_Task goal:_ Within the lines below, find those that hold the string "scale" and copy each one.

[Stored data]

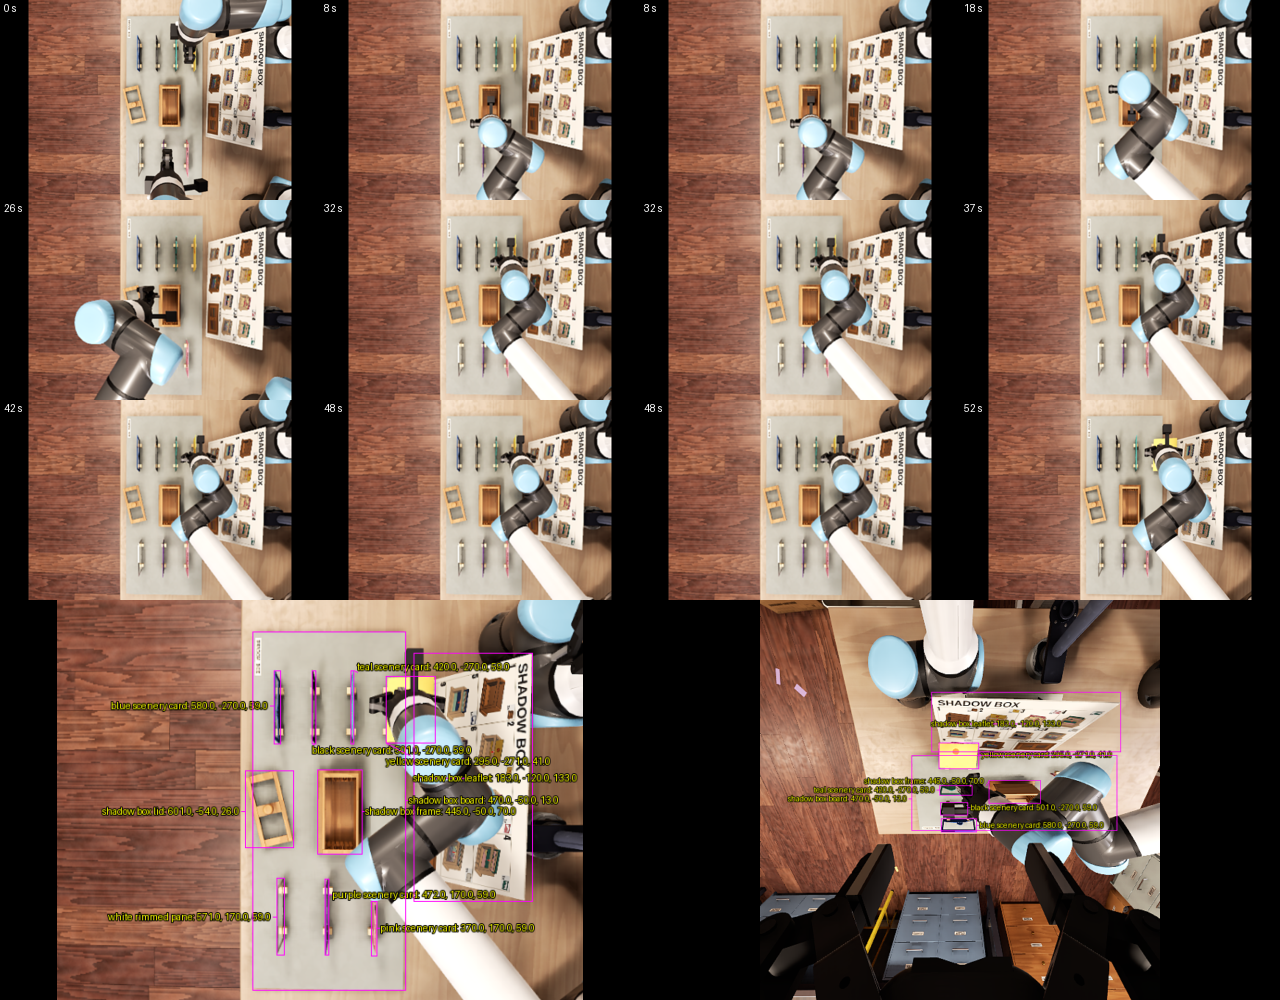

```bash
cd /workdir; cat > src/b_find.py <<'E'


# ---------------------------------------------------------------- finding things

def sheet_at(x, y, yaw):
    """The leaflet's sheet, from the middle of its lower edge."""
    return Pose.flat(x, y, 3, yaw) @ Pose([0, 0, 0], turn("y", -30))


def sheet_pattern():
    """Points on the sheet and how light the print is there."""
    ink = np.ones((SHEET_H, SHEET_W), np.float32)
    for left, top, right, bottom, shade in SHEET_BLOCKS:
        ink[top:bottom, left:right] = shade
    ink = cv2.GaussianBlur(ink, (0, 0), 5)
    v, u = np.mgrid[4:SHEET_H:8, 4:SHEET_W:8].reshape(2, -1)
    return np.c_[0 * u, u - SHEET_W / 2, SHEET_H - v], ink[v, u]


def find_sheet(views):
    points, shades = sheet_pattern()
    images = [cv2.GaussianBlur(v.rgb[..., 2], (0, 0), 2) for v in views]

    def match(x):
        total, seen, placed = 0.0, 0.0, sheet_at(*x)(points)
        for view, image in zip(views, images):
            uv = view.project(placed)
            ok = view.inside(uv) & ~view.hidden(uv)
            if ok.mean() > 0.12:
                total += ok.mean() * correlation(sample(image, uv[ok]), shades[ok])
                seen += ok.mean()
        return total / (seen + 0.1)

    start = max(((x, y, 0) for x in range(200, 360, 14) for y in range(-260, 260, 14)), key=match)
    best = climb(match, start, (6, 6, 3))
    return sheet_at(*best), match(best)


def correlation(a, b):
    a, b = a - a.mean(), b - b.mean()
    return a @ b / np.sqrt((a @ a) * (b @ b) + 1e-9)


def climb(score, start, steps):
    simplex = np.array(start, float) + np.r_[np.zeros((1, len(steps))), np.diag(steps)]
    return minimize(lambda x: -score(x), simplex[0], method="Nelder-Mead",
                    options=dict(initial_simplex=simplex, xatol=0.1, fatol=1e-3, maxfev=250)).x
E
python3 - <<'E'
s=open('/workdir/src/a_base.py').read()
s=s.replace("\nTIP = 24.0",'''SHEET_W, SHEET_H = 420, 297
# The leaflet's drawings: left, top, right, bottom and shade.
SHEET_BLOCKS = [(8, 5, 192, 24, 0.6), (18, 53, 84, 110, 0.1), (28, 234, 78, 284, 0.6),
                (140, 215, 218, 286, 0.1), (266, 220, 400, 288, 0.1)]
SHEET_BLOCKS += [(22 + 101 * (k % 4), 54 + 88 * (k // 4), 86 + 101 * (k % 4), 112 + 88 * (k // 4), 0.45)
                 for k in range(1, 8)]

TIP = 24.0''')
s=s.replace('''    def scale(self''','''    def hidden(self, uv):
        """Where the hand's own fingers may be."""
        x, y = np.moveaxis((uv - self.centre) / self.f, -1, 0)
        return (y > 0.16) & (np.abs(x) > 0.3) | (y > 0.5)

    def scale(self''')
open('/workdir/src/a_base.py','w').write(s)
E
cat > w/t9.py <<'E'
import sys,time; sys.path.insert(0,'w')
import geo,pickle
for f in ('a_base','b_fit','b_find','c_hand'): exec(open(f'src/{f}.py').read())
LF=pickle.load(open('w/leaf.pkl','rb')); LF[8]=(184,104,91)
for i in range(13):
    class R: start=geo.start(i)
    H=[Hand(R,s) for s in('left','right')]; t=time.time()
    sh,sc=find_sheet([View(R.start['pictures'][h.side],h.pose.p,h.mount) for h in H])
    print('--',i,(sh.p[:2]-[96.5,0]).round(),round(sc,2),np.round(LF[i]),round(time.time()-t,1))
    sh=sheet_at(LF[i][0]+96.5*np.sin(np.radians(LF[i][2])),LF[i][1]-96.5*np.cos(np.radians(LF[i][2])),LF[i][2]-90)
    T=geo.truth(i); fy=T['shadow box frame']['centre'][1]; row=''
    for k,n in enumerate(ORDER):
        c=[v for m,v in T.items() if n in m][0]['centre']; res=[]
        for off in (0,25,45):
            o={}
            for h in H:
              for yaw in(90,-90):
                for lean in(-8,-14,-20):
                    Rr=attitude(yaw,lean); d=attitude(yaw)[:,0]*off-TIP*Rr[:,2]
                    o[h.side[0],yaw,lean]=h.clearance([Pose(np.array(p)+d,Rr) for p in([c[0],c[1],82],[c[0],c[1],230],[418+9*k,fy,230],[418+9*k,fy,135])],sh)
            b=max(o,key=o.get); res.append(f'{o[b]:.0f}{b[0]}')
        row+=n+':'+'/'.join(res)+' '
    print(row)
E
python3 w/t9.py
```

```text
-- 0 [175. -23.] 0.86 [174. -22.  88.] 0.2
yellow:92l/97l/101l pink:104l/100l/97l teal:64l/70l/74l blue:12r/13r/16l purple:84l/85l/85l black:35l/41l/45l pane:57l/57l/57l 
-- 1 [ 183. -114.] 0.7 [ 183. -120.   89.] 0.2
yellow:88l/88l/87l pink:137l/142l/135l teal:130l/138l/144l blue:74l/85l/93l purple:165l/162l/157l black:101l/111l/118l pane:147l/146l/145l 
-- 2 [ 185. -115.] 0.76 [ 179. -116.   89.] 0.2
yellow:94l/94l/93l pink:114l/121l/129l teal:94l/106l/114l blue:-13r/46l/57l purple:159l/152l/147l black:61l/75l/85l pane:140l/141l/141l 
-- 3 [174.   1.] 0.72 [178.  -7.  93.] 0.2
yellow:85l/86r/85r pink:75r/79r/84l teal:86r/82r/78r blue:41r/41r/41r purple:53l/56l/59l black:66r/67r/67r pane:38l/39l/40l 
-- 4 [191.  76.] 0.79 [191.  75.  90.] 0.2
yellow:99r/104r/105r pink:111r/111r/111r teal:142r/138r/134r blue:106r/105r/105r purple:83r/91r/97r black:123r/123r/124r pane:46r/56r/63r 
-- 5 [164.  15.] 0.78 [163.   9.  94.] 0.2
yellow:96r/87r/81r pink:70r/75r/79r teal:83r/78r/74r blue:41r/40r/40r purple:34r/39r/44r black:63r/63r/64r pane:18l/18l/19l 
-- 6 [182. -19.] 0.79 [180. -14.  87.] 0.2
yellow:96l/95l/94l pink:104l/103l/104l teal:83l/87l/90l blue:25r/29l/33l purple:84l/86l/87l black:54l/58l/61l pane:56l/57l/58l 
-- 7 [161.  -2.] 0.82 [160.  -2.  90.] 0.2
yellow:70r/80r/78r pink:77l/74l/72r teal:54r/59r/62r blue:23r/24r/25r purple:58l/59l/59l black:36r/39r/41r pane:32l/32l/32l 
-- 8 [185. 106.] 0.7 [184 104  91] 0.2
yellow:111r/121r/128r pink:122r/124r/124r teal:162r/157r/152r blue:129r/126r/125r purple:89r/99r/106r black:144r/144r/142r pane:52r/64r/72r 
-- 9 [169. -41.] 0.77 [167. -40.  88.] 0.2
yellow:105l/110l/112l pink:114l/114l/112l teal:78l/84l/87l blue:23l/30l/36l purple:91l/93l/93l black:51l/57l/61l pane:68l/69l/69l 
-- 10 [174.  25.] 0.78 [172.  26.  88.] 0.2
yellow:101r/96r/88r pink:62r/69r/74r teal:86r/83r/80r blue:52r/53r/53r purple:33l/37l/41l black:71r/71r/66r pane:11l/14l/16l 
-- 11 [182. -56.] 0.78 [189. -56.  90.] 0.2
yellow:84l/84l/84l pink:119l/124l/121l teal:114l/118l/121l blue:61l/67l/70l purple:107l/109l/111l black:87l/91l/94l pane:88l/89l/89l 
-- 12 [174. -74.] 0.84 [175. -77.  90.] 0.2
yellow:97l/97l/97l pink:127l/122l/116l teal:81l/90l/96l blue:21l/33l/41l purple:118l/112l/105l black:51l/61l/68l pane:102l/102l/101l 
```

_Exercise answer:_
s=s.replace('''    def scale(self''','''    def hidden(self, uv):
    def scale(self''')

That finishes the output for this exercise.